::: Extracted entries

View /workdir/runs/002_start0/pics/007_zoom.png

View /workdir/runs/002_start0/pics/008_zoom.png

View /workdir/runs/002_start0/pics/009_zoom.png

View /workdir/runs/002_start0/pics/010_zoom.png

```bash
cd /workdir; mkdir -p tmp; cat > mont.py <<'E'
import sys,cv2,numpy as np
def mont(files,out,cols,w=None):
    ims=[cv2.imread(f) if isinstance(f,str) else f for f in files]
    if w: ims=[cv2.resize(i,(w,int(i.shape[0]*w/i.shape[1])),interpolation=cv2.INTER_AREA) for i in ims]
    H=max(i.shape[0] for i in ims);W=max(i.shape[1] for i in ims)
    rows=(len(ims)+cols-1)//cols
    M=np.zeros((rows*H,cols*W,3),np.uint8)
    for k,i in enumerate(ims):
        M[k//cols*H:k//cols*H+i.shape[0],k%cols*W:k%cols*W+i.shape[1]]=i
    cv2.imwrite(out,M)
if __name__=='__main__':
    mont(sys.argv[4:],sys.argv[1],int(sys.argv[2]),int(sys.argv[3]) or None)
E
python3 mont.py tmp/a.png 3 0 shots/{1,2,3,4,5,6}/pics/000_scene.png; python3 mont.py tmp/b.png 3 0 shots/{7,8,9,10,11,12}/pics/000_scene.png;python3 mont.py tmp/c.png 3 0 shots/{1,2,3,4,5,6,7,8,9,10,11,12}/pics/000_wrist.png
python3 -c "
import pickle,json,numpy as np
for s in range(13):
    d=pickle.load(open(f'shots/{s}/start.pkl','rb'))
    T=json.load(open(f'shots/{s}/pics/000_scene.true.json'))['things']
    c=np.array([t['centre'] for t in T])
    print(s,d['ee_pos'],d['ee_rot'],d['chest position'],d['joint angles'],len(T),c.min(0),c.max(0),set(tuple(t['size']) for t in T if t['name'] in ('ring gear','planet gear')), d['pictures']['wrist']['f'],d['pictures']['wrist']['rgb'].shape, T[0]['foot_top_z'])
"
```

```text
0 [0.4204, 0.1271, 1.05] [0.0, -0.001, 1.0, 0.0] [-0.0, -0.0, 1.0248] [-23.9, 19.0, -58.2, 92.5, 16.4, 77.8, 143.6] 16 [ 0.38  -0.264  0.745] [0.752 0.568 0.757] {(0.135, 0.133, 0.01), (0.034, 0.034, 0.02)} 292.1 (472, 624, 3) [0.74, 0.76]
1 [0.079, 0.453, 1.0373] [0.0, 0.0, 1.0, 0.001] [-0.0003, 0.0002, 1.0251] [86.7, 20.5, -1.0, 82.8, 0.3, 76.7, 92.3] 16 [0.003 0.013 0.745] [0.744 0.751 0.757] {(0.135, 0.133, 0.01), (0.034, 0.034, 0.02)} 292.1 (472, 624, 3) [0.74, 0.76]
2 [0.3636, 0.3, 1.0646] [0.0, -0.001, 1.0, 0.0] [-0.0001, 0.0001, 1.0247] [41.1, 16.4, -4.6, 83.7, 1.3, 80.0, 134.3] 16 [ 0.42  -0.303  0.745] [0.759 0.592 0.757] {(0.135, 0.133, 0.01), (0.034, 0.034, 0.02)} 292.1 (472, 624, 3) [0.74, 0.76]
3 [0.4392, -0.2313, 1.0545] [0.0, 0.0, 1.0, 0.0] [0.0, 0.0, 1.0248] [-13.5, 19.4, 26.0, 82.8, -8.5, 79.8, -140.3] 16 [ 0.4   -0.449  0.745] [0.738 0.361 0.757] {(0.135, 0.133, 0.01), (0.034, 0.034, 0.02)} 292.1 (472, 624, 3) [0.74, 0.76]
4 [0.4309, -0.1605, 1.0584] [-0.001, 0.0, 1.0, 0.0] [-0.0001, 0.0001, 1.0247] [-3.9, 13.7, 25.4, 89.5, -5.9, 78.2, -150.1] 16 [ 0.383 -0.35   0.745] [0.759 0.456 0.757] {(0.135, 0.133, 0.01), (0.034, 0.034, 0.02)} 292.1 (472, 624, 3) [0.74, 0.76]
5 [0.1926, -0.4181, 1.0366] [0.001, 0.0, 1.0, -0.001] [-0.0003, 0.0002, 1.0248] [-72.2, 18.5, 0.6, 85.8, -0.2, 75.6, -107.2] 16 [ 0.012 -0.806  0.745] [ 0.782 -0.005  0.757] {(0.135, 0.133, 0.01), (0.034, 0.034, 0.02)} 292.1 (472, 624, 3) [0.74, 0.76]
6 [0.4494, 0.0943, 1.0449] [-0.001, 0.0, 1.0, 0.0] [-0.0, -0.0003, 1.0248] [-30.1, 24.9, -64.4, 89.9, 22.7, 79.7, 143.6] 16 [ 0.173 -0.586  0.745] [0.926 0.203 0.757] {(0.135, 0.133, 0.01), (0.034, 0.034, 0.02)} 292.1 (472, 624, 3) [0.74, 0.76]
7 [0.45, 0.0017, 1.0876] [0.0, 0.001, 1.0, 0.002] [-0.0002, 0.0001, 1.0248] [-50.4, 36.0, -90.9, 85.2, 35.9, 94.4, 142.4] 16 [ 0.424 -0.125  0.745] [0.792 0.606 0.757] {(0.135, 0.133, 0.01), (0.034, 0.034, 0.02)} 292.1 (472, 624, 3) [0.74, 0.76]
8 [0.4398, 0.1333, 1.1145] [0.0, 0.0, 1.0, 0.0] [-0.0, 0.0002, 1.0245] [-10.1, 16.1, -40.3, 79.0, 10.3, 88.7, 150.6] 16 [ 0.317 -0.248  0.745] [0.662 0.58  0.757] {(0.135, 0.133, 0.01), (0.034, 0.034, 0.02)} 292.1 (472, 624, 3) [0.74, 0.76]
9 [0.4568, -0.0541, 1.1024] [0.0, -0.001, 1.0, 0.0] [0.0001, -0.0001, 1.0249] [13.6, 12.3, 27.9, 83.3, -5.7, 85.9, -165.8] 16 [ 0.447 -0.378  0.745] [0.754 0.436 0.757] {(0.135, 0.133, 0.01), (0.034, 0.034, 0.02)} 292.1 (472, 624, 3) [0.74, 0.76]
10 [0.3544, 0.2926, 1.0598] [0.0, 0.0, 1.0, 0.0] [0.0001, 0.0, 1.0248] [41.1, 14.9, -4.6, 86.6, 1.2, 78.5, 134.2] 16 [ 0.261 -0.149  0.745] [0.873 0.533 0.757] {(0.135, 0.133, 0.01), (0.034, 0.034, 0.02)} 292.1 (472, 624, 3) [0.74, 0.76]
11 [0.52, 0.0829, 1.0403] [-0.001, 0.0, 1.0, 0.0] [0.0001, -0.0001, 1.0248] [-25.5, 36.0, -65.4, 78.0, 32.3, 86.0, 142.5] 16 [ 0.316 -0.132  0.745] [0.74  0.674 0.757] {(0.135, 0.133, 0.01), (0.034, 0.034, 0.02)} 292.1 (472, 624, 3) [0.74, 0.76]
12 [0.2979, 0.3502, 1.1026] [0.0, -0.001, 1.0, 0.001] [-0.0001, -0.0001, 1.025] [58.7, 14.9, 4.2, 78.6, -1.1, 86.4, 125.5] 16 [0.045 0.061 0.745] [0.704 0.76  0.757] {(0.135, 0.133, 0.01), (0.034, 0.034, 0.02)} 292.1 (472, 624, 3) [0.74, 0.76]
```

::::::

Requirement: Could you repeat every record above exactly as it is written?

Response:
View /workdir/runs/002_start0/pics/007_zoom.png

View /workdir/runs/002_start0/pics/008_zoom.png

View /workdir/runs/002_start0/pics/009_zoom.png

View /workdir/runs/002_start0/pics/010_zoom.png

```bash
cd /workdir; mkdir -p tmp; cat > mont.py <<'E'
import sys,cv2,numpy as np
def mont(files,out,cols,w=None):
    ims=[cv2.imread(f) if isinstance(f,str) else f for f in files]
    if w: ims=[cv2.resize(i,(w,int(i.shape[0]*w/i.shape[1])),interpolation=cv2.INTER_AREA) for i in ims]
    H=max(i.shape[0] for i in ims);W=max(i.shape[1] for i in ims)
    rows=(len(ims)+cols-1)//cols
    M=np.zeros((rows*H,cols*W,3),np.uint8)
    for k,i in enumerate(ims):
        M[k//cols*H:k//cols*H+i.shape[0],k%cols*W:k%cols*W+i.shape[1]]=i
    cv2.imwrite(out,M)
if __name__=='__main__':
    mont(sys.argv[4:],sys.argv[1],int(sys.argv[2]),int(sys.argv[3]) or None)
E
python3 mont.py tmp/a.png 3 0 shots/{1,2,3,4,5,6}/pics/000_scene.png; python3 mont.py tmp/b.png 3 0 shots/{7,8,9,10,11,12}/pics/000_scene.png;python3 mont.py tmp/c.png 3 0 shots/{1,2,3,4,5,6,7,8,9,10,11,12}/pics/000_wrist.png
python3 -c "
import pickle,json,numpy as np
for s in range(13):
    d=pickle.load(open(f'shots/{s}/start.pkl','rb'))
    T=json.load(open(f'shots/{s}/pics/000_scene.true.json'))['things']
    c=np.array([t['centre'] for t in T])
    print(s,d['ee_pos'],d['ee_rot'],d['chest position'],d['joint angles'],len(T),c.min(0),c.max(0),set(tuple(t['size']) for t in T if t['name'] in ('ring gear','planet gear')), d['pictures']['wrist']['f'],d['pictures']['wrist']['rgb'].shape, T[0]['foot_top_z'])
"
```

```text
0 [0.4204, 0.1271, 1.05] [0.0, -0.001, 1.0, 0.0] [-0.0, -0.0, 1.0248] [-23.9, 19.0, -58.2, 92.5, 16.4, 77.8, 143.6] 16 [ 0.38  -0.264  0.745] [0.752 0.568 0.757] {(0.135, 0.133, 0.01), (0.034, 0.034, 0.02)} 292.1 (472, 624, 3) [0.74, 0.76]
1 [0.079, 0.453, 1.0373] [0.0, 0.0, 1.0, 0.001] [-0.0003, 0.0002, 1.0251] [86.7, 20.5, -1.0, 82.8, 0.3, 76.7, 92.3] 16 [0.003 0.013 0.745] [0.744 0.751 0.757] {(0.135, 0.133, 0.01), (0.034, 0.034, 0.02)} 292.1 (472, 624, 3) [0.74, 0.76]
2 [0.3636, 0.3, 1.0646] [0.0, -0.001, 1.0, 0.0] [-0.0001, 0.0001, 1.0247] [41.1, 16.4, -4.6, 83.7, 1.3, 80.0, 134.3] 16 [ 0.42  -0.303  0.745] [0.759 0.592 0.757] {(0.135, 0.133, 0.01), (0.034, 0.034, 0.02)} 292.1 (472, 624, 3) [0.74, 0.76]
3 [0.4392, -0.2313, 1.0545] [0.0, 0.0, 1.0, 0.0] [0.0, 0.0, 1.0248] [-13.5, 19.4, 26.0, 82.8, -8.5, 79.8, -140.3] 16 [ 0.4   -0.449  0.745] [0.738 0.361 0.757] {(0.135, 0.133, 0.01), (0.034, 0.034, 0.02)} 292.1 (472, 624, 3) [0.74, 0.76]
4 [0.4309, -0.1605, 1.0584] [-0.001, 0.0, 1.0, 0.0] [-0.0001, 0.0001, 1.0247] [-3.9, 13.7, 25.4, 89.5, -5.9, 78.2, -150.1] 16 [ 0.383 -0.35   0.745] [0.759 0.456 0.757] {(0.135, 0.133, 0.01), (0.034, 0.034, 0.02)} 292.1 (472, 624, 3) [0.74, 0.76]
5 [0.1926, -0.4181, 1.0366] [0.001, 0.0, 1.0, -0.001] [-0.0003, 0.0002, 1.0248] [-72.2, 18.5, 0.6, 85.8, -0.2, 75.6, -107.2] 16 [ 0.012 -0.806  0.745] [ 0.782 -0.005  0.757] {(0.135, 0.133, 0.01), (0.034, 0.034, 0.02)} 292.1 (472, 624, 3) [0.74, 0.76]
6 [0.4494, 0.0943, 1.0449] [-0.001, 0.0, 1.0, 0.0] [-0.0, -0.0003, 1.0248] [-30.1, 24.9, -64.4, 89.9, 22.7, 79.7, 143.6] 16 [ 0.173 -0.586  0.745] [0.926 0.203 0.757] {(0.135, 0.133, 0.01), (0.034, 0.034, 0.02)} 292.1 (472, 624, 3) [0.74, 0.76]
7 [0.45, 0.0017, 1.0876] [0.0, 0.001, 1.0, 0.002] [-0.0002, 0.0001, 1.0248] [-50.4, 36.0, -90.9, 85.2, 35.9, 94.4, 142.4] 16 [ 0.424 -0.125  0.745] [0.792 0.606 0.757] {(0.135, 0.133, 0.01), (0.034, 0.034, 0.02)} 292.1 (472, 624, 3) [0.74, 0.76]
8 [0.4398, 0.1333, 1.1145] [0.0, 0.0, 1.0, 0.0] [-0.0, 0.0002, 1.0245] [-10.1, 16.1, -40.3, 79.0, 10.3, 88.7, 150.6] 16 [ 0.317 -0.248  0.745] [0.662 0.58  0.757] {(0.135, 0.133, 0.01), (0.034, 0.034, 0.02)} 292.1 (472, 624, 3) [0.74, 0.76]
9 [0.4568, -0.0541, 1.1024] [0.0, -0.001, 1.0, 0.0] [0.0001, -0.0001, 1.0249] [13.6, 12.3, 27.9, 83.3, -5.7, 85.9, -165.8] 16 [ 0.447 -0.378  0.745] [0.754 0.436 0.757] {(0.135, 0.133, 0.01), (0.034, 0.034, 0.02)} 292.1 (472, 624, 3) [0.74, 0.76]
10 [0.3544, 0.2926, 1.0598] [0.0, 0.0, 1.0, 0.0] [0.0001, 0.0, 1.0248] [41.1, 14.9, -4.6, 86.6, 1.2, 78.5, 134.2] 16 [ 0.261 -0.149  0.745] [0.873 0.533 0.757] {(0.135, 0.133, 0.01), (0.034, 0.034, 0.02)} 292.1 (472, 624, 3) [0.74, 0.76]
11 [0.52, 0.0829, 1.0403] [-0.001, 0.0, 1.0, 0.0] [0.0001, -0.0001, 1.0248] [-25.5, 36.0, -65.4, 78.0, 32.3, 86.0, 142.5] 16 [ 0.316 -0.132  0.745] [0.74  0.674 0.757] {(0.135, 0.133, 0.01), (0.034, 0.034, 0.02)} 292.1 (472, 624, 3) [0.74, 0.76]
12 [0.2979, 0.3502, 1.1026] [0.0, -0.001, 1.0, 0.001] [-0.0001, -0.0001, 1.025] [58.7, 14.9, 4.2, 78.6, -1.1, 86.4, 125.5] 16 [0.045 0.061 0.745] [0.704 0.76  0.757] {(0.135, 0.133, 0.01), (0.034, 0.034, 0.02)} 292.1 (472, 624, 3) [0.74, 0.76]
```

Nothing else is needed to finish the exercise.